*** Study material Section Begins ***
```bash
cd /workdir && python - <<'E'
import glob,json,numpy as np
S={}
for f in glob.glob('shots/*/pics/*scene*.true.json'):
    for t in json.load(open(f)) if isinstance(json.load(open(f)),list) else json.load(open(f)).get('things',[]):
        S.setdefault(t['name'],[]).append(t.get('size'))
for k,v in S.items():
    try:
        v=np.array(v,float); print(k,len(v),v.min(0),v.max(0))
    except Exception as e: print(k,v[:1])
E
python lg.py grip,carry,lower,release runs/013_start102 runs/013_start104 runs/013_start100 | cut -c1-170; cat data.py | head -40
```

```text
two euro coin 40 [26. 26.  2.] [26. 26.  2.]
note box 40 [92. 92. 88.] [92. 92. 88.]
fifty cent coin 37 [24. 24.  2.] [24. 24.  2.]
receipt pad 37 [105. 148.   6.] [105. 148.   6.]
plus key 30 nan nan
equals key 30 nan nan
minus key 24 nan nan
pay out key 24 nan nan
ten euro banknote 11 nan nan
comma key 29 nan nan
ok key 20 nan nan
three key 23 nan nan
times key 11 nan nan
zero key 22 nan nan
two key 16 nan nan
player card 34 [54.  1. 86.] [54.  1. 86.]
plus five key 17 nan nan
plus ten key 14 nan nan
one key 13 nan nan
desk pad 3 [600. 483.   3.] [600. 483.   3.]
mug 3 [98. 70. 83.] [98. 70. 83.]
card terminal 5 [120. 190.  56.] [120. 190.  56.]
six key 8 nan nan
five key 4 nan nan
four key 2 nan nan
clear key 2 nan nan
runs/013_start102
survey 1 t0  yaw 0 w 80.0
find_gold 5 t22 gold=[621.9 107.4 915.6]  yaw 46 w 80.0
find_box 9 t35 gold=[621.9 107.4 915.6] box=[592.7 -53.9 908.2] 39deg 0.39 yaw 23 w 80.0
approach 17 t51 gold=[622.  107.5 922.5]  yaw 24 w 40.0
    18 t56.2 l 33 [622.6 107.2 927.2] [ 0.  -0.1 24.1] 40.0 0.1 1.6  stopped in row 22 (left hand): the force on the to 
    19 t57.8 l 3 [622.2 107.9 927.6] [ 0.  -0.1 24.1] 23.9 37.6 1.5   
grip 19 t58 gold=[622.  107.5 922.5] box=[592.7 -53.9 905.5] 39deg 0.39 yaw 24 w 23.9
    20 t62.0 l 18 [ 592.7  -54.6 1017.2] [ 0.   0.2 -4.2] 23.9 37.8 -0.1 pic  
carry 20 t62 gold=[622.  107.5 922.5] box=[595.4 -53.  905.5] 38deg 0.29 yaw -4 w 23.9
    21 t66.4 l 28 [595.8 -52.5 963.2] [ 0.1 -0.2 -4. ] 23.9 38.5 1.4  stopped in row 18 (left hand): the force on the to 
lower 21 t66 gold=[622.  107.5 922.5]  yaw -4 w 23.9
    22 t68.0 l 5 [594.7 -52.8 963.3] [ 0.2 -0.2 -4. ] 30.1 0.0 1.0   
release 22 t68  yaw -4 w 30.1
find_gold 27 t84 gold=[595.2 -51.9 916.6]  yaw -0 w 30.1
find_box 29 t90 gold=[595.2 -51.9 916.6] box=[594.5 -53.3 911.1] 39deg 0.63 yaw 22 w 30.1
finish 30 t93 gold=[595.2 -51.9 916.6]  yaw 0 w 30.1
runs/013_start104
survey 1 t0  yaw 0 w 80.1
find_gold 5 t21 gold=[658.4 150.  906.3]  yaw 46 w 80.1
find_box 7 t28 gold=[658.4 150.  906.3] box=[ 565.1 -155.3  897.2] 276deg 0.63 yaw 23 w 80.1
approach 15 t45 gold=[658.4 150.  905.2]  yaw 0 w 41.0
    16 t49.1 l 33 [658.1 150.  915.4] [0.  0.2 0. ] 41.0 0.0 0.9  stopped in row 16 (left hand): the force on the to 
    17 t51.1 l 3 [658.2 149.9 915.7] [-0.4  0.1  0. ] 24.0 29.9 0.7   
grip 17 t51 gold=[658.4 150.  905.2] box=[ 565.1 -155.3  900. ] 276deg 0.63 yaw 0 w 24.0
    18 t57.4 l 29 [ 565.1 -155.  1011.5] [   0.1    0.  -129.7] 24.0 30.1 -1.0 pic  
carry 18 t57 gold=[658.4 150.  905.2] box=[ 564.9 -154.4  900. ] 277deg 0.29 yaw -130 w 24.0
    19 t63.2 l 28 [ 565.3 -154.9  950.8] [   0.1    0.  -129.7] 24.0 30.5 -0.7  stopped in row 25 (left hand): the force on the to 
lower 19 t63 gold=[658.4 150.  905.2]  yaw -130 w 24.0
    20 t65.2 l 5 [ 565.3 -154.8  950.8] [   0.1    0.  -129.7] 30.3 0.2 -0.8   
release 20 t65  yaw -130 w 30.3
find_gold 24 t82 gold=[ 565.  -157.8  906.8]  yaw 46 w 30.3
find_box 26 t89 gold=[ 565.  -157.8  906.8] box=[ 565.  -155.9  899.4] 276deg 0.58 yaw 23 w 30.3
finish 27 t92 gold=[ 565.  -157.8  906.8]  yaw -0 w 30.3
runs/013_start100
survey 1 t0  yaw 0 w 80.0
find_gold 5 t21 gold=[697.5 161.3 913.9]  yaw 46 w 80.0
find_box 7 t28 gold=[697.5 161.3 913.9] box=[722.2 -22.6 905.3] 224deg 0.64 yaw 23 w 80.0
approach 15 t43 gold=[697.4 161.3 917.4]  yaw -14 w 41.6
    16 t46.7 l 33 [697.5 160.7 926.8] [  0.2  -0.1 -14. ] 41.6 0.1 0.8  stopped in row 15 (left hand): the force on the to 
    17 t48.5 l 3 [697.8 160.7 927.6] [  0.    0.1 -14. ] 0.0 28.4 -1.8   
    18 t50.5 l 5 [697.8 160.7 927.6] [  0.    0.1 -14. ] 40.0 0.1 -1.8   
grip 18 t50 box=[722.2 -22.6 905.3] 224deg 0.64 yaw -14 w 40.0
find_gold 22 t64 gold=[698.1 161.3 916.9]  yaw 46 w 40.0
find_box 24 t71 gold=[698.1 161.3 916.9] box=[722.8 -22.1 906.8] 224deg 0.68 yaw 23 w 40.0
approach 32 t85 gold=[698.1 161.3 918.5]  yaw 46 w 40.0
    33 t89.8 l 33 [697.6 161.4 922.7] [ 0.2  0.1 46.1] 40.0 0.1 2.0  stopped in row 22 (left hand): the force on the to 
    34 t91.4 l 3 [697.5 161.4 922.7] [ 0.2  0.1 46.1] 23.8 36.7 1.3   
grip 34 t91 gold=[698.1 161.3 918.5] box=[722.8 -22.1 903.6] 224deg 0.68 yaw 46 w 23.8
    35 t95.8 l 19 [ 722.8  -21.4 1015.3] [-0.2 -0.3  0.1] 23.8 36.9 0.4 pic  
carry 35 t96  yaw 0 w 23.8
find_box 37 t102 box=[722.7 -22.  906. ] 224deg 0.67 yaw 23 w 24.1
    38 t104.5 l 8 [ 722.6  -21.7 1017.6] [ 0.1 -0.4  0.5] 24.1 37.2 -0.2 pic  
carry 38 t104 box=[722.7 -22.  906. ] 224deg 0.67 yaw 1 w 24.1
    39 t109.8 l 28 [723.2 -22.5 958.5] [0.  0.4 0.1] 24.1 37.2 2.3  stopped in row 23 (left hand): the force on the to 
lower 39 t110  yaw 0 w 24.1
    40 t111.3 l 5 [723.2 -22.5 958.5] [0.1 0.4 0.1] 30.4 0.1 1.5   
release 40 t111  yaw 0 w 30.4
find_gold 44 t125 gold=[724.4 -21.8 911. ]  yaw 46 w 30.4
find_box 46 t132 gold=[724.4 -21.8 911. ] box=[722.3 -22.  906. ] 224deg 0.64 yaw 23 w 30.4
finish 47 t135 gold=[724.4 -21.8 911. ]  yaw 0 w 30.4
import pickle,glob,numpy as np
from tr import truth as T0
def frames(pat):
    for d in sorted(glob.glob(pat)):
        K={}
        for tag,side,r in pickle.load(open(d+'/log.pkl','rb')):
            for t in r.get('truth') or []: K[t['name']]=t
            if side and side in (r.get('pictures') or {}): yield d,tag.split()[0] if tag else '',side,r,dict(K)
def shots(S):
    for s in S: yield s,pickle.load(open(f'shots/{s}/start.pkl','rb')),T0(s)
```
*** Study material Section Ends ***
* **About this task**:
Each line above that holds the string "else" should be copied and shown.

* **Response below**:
    for t in json.load(open(f)) if isinstance(json.load(open(f)),list) else json.load(open(f)).get('things',[]):
            if side and side in (r.get('pictures') or {}): yield d,tag.split()[0] if tag else '',side,r,dict(K)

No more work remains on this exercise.